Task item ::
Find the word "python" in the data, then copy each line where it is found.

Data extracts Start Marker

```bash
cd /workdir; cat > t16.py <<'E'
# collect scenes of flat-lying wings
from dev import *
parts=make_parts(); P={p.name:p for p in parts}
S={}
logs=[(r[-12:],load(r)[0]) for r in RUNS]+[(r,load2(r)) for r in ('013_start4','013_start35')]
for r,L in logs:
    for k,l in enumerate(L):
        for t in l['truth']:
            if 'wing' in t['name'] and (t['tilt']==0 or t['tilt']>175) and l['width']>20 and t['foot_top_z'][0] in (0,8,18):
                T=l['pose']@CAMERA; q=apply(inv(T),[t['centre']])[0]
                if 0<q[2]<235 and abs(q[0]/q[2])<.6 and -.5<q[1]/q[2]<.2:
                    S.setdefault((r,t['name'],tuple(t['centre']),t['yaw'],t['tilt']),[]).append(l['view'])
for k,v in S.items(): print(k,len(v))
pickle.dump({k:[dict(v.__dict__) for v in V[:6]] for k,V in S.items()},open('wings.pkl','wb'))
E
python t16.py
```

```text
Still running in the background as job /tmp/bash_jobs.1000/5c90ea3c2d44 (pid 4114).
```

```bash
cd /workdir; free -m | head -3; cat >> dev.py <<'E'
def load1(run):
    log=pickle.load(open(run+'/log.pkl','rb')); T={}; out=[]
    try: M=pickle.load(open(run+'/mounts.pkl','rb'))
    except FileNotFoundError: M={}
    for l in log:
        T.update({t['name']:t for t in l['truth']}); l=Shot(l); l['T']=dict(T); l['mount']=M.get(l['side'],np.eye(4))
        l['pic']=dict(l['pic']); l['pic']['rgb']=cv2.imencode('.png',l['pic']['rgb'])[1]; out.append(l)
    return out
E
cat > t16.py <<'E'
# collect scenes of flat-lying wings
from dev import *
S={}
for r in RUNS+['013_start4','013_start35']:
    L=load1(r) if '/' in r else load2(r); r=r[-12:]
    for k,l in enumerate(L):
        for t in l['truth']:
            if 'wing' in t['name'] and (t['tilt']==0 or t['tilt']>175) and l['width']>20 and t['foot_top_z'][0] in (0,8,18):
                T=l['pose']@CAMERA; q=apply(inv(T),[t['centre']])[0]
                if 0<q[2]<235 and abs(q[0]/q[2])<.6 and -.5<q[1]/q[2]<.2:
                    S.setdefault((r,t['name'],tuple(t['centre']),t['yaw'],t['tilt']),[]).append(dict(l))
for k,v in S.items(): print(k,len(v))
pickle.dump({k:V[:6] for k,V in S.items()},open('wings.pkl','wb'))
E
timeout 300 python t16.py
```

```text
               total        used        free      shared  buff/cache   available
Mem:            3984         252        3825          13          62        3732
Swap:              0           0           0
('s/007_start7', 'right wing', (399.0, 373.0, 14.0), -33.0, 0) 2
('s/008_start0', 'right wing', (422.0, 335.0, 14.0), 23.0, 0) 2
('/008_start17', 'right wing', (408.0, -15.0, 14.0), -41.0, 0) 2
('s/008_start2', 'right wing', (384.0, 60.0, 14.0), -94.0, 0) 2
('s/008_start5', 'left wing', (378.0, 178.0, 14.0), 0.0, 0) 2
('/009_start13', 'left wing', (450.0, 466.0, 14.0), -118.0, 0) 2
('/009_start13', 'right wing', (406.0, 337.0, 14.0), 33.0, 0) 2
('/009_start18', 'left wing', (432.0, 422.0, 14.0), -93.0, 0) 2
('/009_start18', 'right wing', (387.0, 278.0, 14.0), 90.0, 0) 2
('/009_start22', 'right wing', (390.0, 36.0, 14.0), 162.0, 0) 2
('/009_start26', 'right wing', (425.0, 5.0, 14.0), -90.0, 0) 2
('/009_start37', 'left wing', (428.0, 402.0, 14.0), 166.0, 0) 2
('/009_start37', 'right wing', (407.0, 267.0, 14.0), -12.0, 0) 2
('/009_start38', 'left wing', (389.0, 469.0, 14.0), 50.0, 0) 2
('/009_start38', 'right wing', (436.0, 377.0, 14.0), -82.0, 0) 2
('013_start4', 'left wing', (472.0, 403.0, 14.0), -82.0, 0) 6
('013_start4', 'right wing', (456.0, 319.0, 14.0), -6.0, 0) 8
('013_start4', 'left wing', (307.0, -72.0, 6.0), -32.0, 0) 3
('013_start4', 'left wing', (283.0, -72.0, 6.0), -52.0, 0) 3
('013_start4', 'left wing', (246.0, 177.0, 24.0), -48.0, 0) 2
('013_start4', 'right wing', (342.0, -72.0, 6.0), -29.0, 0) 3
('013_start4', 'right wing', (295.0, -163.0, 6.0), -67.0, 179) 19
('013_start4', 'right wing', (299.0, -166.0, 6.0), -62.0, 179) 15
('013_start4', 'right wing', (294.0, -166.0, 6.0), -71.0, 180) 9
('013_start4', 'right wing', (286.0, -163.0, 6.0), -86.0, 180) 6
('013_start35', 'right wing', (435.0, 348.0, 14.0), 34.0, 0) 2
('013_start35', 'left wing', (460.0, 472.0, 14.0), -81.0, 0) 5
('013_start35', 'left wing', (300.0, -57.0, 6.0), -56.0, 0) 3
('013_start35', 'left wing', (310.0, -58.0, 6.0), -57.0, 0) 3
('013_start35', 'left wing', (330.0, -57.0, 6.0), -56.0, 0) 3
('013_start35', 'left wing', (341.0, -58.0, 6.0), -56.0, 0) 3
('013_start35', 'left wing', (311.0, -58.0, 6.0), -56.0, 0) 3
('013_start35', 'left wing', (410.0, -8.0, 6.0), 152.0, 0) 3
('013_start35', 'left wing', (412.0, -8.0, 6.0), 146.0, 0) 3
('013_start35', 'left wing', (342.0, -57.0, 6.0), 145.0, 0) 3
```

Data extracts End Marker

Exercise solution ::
python t16.py
timeout 300 python t16.py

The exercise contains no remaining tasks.